The Concept Of Brittleness – And Why It Matters

Dying grasses in “conservation area” that are not grazed.

During my study in Colorado, I was knowingly exposed to brittleness for the first time. Brittle areas degrade if left untouched – plants dry but don’t decay; their shade prevents further growth below. Without grazing animals, brittle areas turn into desert.

Brittle areas need rumen – the stomachs of large herbivores – to provide a moist and warm environment for bacteria that digest plant material; brittle areas need animal poop so new plants can germinate; brittle areas need hoof impact to destroy crusting and lay down dead plants, allowing the litter to soak up moisture and cool the top soil. Without animals, plant materials are hardly degraded in brittle areas but slowly oxidize in the air, turning gray (see photo). Something that is hard to fathom in Europe or Ontario but so real in most of the world.

This photo shows a dying grass in a “conservation area” where grazing is prohibited to “protect nature and let it do its thing”. For a few years, things looked great and biodiversity went up after destructive grazing practices. The only problem: the area now desertifies. Natural prairies – the thing that conservationists are striving for — were grazed regularly and then trampled by tens of millions of bison. Today, these bison are missing… so conservationists create an artificial “resting state” that slowly turns our planet into sand.

Around 60-70% of all terrestrial lands are considered “brittle” to a relevant extend. Brittle areas, if not grazed, turn into deserts. Since humans have decimated large predators and large ruminant herds, this impacted much of this earth: the Middle East, the Sahara and Sahel, the mid-west of the US and Argentina’s pampa, and the stretch from Mongolia, north China, to Turkey. Some conservation actions exist, mostly “planting trees” in ecoregions where trees don’t grow.

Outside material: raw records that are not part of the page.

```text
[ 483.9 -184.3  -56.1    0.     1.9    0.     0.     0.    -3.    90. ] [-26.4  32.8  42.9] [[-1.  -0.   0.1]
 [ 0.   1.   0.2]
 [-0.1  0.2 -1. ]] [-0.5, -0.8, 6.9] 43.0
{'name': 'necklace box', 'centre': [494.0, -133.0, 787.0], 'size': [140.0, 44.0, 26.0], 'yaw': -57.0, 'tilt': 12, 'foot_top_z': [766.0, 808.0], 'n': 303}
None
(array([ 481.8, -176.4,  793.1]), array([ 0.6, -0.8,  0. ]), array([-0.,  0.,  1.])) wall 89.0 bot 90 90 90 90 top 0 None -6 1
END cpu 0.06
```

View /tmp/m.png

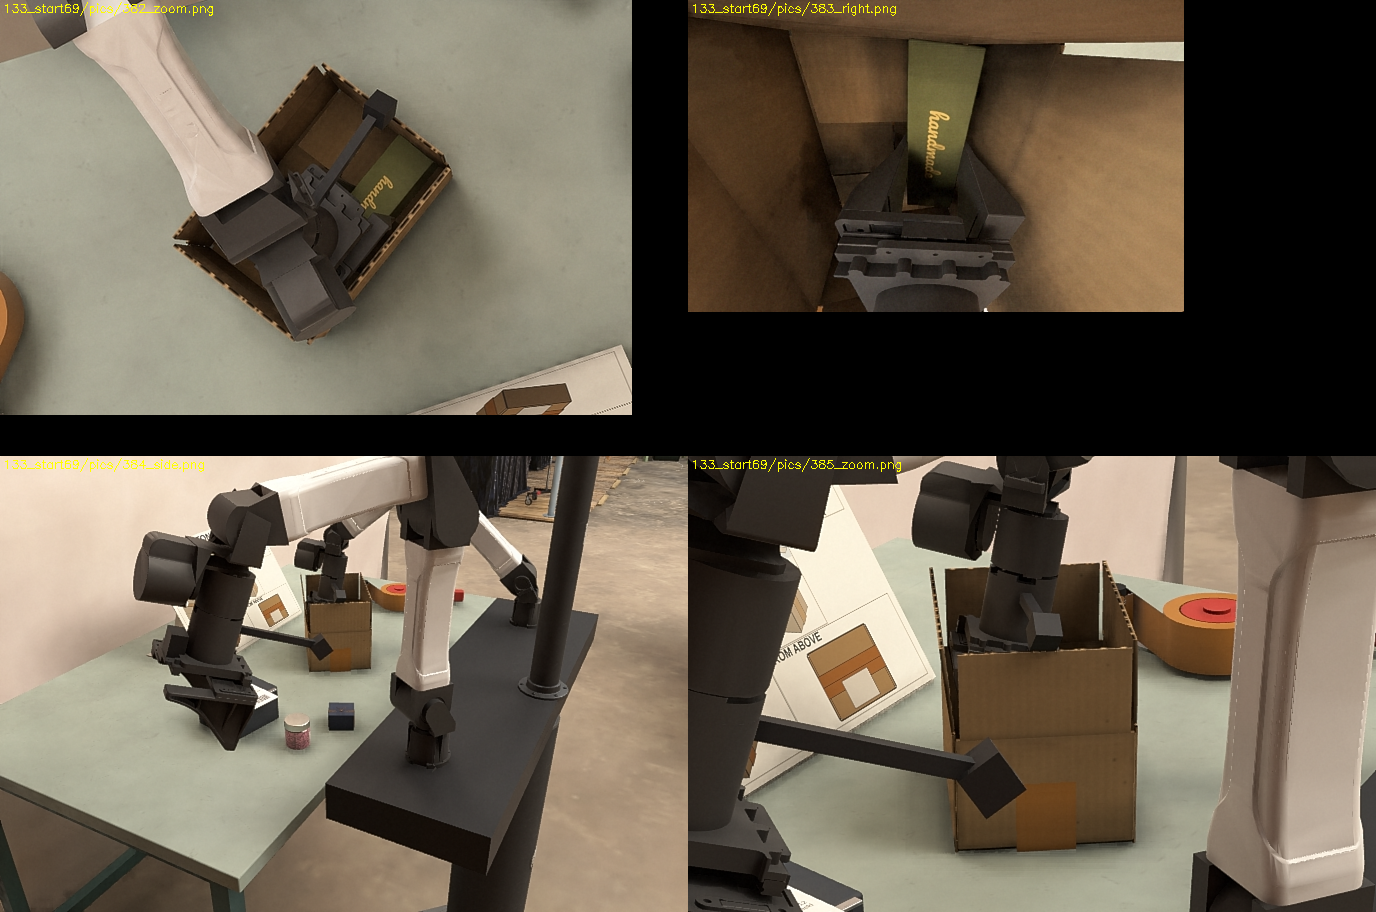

What is especially shocking is that nature, if left alone, cannot recover in these areas unless (1) large ruminants and predators are returned, or (2) humans artificially intervene with planned grazing. Doing nothing is not an option.

Having understood and witnessed brittleness and desertification – only now after almost two decades in formal education – I am deeply puzzled. How can conservationists not recognize the ESSENTIAL role of livestock in maintaining grasslands and preventing the spread of deserts? How can we let our own ecological context of “forest climax” let us ignore different realities and treat brittle areas as if we were in central Europe? How can politicians promote a trade system where we grow protein feed in tropical areas to fatten ruminants in feedlots, while natural grasslands remain under-grazed and turn into deserts?